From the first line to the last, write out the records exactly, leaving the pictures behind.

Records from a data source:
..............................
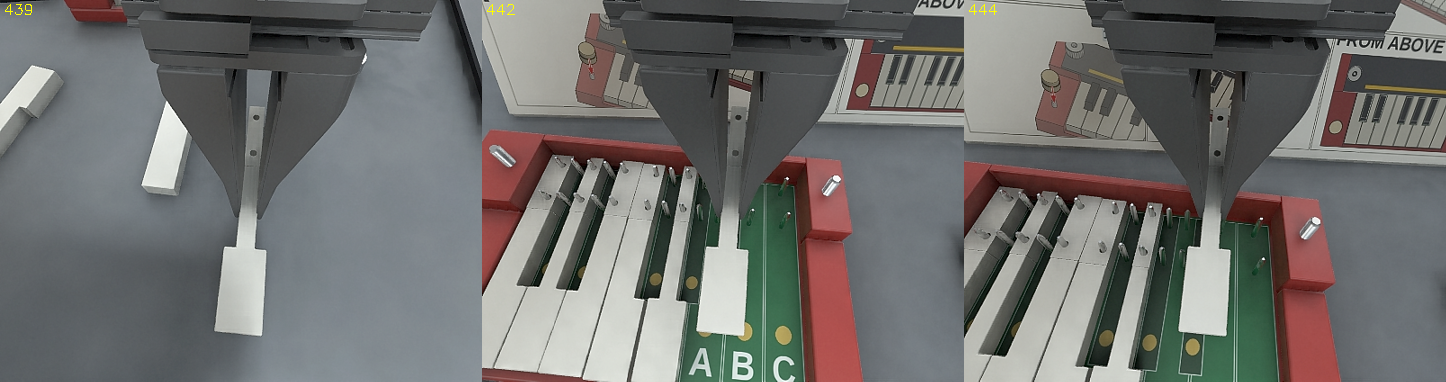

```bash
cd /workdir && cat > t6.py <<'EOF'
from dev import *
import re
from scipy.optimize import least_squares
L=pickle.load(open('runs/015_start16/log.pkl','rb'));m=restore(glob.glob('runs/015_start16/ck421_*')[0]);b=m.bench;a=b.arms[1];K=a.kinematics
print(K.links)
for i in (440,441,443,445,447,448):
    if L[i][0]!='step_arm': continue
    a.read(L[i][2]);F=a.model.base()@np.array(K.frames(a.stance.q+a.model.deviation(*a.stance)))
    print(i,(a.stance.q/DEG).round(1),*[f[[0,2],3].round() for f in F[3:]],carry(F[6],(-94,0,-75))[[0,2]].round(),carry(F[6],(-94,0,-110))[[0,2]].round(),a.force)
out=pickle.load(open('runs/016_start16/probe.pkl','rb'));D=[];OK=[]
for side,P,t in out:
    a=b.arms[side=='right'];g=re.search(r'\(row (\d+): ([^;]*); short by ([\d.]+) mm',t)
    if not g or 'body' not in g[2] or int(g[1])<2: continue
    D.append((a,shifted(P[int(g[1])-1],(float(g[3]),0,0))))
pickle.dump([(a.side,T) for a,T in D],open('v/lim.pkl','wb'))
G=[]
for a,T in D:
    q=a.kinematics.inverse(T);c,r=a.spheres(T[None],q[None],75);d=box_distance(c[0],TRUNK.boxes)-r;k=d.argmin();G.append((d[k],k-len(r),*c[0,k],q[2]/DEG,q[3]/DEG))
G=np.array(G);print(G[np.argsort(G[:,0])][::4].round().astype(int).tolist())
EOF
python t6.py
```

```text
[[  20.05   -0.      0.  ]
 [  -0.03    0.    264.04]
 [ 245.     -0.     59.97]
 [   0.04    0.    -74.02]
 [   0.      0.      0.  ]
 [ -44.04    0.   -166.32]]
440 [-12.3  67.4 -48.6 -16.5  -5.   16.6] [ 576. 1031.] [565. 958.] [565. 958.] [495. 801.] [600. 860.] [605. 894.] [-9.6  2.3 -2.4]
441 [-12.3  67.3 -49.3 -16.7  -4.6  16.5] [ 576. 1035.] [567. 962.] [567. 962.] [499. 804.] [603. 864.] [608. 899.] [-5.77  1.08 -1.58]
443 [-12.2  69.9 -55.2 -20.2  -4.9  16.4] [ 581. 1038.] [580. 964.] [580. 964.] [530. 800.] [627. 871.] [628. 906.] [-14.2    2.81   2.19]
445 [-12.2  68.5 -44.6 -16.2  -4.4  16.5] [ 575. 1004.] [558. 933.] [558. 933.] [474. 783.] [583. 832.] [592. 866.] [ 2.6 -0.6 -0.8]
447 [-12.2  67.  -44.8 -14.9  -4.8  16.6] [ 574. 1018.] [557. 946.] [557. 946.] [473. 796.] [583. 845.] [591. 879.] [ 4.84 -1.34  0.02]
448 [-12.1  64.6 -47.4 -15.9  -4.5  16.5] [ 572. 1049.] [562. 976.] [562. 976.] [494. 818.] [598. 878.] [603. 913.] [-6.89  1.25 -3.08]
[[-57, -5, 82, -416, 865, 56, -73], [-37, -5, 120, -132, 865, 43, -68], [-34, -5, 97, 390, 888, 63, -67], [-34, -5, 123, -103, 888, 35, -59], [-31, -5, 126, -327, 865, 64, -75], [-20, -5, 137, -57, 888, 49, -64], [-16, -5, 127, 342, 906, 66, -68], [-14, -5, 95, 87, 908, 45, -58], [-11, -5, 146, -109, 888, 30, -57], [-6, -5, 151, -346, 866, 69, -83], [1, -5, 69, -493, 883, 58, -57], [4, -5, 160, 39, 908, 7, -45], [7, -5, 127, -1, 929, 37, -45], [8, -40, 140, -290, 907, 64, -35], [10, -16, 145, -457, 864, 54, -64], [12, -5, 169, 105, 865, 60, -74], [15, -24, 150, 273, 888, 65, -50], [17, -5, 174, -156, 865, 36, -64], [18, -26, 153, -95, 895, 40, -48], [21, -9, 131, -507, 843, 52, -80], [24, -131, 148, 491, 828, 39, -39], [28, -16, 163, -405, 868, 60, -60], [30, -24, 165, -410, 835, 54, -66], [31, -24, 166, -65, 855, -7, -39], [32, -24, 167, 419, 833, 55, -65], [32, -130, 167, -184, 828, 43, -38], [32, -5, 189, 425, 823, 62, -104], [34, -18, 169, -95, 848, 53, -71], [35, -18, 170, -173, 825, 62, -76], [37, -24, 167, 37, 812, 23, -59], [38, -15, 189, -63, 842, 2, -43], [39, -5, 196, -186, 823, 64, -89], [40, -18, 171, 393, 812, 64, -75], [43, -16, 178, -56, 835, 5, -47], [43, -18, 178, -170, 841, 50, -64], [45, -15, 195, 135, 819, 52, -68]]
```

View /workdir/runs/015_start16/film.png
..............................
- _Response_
```bash
cd /workdir && cat > t6.py <<'EOF'
from dev import *
import re
from scipy.optimize import least_squares
L=pickle.load(open('runs/015_start16/log.pkl','rb'));m=restore(glob.glob('runs/015_start16/ck421_*')[0]);b=m.bench;a=b.arms[1];K=a.kinematics
print(K.links)
for i in (440,441,443,445,447,448):
    if L[i][0]!='step_arm': continue
    a.read(L[i][2]);F=a.model.base()@np.array(K.frames(a.stance.q+a.model.deviation(*a.stance)))
    print(i,(a.stance.q/DEG).round(1),*[f[[0,2],3].round() for f in F[3:]],carry(F[6],(-94,0,-75))[[0,2]].round(),carry(F[6],(-94,0,-110))[[0,2]].round(),a.force)
out=pickle.load(open('runs/016_start16/probe.pkl','rb'));D=[];OK=[]
for side,P,t in out:
    a=b.arms[side=='right'];g=re.search(r'\(row (\d+): ([^;]*); short by ([\d.]+) mm',t)
    if not g or 'body' not in g[2] or int(g[1])<2: continue
    D.append((a,shifted(P[int(g[1])-1],(float(g[3]),0,0))))
pickle.dump([(a.side,T) for a,T in D],open('v/lim.pkl','wb'))
G=[]
for a,T in D:
    q=a.kinematics.inverse(T);c,r=a.spheres(T[None],q[None],75);d=box_distance(c[0],TRUNK.boxes)-r;k=d.argmin();G.append((d[k],k-len(r),*c[0,k],q[2]/DEG,q[3]/DEG))
G=np.array(G);print(G[np.argsort(G[:,0])][::4].round().astype(int).tolist())
EOF
python t6.py
```

```text
[[  20.05   -0.      0.  ]
 [  -0.03    0.    264.04]
 [ 245.     -0.     59.97]
 [   0.04    0.    -74.02]
 [   0.      0.      0.  ]
 [ -44.04    0.   -166.32]]
440 [-12.3  67.4 -48.6 -16.5  -5.   16.6] [ 576. 1031.] [565. 958.] [565. 958.] [495. 801.] [600. 860.] [605. 894.] [-9.6  2.3 -2.4]
441 [-12.3  67.3 -49.3 -16.7  -4.6  16.5] [ 576. 1035.] [567. 962.] [567. 962.] [499. 804.] [603. 864.] [608. 899.] [-5.77  1.08 -1.58]
443 [-12.2  69.9 -55.2 -20.2  -4.9  16.4] [ 581. 1038.] [580. 964.] [580. 964.] [530. 800.] [627. 871.] [628. 906.] [-14.2    2.81   2.19]
445 [-12.2  68.5 -44.6 -16.2  -4.4  16.5] [ 575. 1004.] [558. 933.] [558. 933.] [474. 783.] [583. 832.] [592. 866.] [ 2.6 -0.6 -0.8]
447 [-12.2  67.  -44.8 -14.9  -4.8  16.6] [ 574. 1018.] [557. 946.] [557. 946.] [473. 796.] [583. 845.] [591. 879.] [ 4.84 -1.34  0.02]
448 [-12.1  64.6 -47.4 -15.9  -4.5  16.5] [ 572. 1049.] [562. 976.] [562. 976.] [494. 818.] [598. 878.] [603. 913.] [-6.89  1.25 -3.08]
[[-57, -5, 82, -416, 865, 56, -73], [-37, -5, 120, -132, 865, 43, -68], [-34, -5, 97, 390, 888, 63, -67], [-34, -5, 123, -103, 888, 35, -59], [-31, -5, 126, -327, 865, 64, -75], [-20, -5, 137, -57, 888, 49, -64], [-16, -5, 127, 342, 906, 66, -68], [-14, -5, 95, 87, 908, 45, -58], [-11, -5, 146, -109, 888, 30, -57], [-6, -5, 151, -346, 866, 69, -83], [1, -5, 69, -493, 883, 58, -57], [4, -5, 160, 39, 908, 7, -45], [7, -5, 127, -1, 929, 37, -45], [8, -40, 140, -290, 907, 64, -35], [10, -16, 145, -457, 864, 54, -64], [12, -5, 169, 105, 865, 60, -74], [15, -24, 150, 273, 888, 65, -50], [17, -5, 174, -156, 865, 36, -64], [18, -26, 153, -95, 895, 40, -48], [21, -9, 131, -507, 843, 52, -80], [24, -131, 148, 491, 828, 39, -39], [28, -16, 163, -405, 868, 60, -60], [30, -24, 165, -410, 835, 54, -66], [31, -24, 166, -65, 855, -7, -39], [32, -24, 167, 419, 833, 55, -65], [32, -130, 167, -184, 828, 43, -38], [32, -5, 189, 425, 823, 62, -104], [34, -18, 169, -95, 848, 53, -71], [35, -18, 170, -173, 825, 62, -76], [37, -24, 167, 37, 812, 23, -59], [38, -15, 189, -63, 842, 2, -43], [39, -5, 196, -186, 823, 64, -89], [40, -18, 171, 393, 812, 64, -75], [43, -16, 178, -56, 835, 5, -47], [43, -18, 178, -170, 841, 50, -64], [45, -15, 195, 135, 819, 52, -68]]
```

View /workdir/runs/015_start16/film.png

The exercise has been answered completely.